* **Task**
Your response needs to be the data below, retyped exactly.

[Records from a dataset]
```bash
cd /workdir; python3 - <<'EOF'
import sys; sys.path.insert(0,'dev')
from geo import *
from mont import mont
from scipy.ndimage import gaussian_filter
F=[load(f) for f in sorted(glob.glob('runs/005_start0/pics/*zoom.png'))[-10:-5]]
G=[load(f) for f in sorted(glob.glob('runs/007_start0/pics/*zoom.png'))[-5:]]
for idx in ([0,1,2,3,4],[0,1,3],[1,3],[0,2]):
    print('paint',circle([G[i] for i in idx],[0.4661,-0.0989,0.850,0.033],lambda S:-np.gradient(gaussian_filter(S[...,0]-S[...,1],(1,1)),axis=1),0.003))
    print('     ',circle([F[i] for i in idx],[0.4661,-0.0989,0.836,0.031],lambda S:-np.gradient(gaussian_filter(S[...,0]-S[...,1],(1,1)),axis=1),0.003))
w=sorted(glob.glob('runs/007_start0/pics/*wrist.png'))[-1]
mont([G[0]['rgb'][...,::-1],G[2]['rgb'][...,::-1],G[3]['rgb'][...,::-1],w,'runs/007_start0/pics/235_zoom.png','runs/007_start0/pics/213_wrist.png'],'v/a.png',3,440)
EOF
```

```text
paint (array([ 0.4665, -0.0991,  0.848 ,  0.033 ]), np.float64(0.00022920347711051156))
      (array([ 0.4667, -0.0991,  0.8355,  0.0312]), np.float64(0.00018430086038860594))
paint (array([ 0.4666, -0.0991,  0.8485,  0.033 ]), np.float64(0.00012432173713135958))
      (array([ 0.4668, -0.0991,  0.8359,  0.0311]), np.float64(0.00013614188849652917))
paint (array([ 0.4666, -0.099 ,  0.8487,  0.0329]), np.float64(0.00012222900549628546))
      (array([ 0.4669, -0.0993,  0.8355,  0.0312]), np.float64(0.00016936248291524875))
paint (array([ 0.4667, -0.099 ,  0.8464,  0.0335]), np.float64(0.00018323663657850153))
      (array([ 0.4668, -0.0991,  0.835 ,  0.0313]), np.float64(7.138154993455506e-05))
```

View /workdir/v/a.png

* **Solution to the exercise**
```bash
cd /workdir; python3 - <<'EOF'
import sys; sys.path.insert(0,'dev')
from geo import *
from mont import mont
from scipy.ndimage import gaussian_filter
F=[load(f) for f in sorted(glob.glob('runs/005_start0/pics/*zoom.png'))[-10:-5]]
G=[load(f) for f in sorted(glob.glob('runs/007_start0/pics/*zoom.png'))[-5:]]
for idx in ([0,1,2,3,4],[0,1,3],[1,3],[0,2]):
    print('paint',circle([G[i] for i in idx],[0.4661,-0.0989,0.850,0.033],lambda S:-np.gradient(gaussian_filter(S[...,0]-S[...,1],(1,1)),axis=1),0.003))
    print('     ',circle([F[i] for i in idx],[0.4661,-0.0989,0.836,0.031],lambda S:-np.gradient(gaussian_filter(S[...,0]-S[...,1],(1,1)),axis=1),0.003))
w=sorted(glob.glob('runs/007_start0/pics/*wrist.png'))[-1]
mont([G[0]['rgb'][...,::-1],G[2]['rgb'][...,::-1],G[3]['rgb'][...,::-1],w,'runs/007_start0/pics/235_zoom.png','runs/007_start0/pics/213_wrist.png'],'v/a.png',3,440)
EOF
```

```text
paint (array([ 0.4665, -0.0991,  0.848 ,  0.033 ]), np.float64(0.00022920347711051156))
      (array([ 0.4667, -0.0991,  0.8355,  0.0312]), np.float64(0.00018430086038860594))
paint (array([ 0.4666, -0.0991,  0.8485,  0.033 ]), np.float64(0.00012432173713135958))
      (array([ 0.4668, -0.0991,  0.8359,  0.0311]), np.float64(0.00013614188849652917))
paint (array([ 0.4666, -0.099 ,  0.8487,  0.0329]), np.float64(0.00012222900549628546))
      (array([ 0.4669, -0.0993,  0.8355,  0.0312]), np.float64(0.00016936248291524875))
paint (array([ 0.4667, -0.099 ,  0.8464,  0.0335]), np.float64(0.00018323663657850153))
      (array([ 0.4668, -0.0991,  0.835 ,  0.0313]), np.float64(7.138154993455506e-05))
```

View /workdir/v/a.png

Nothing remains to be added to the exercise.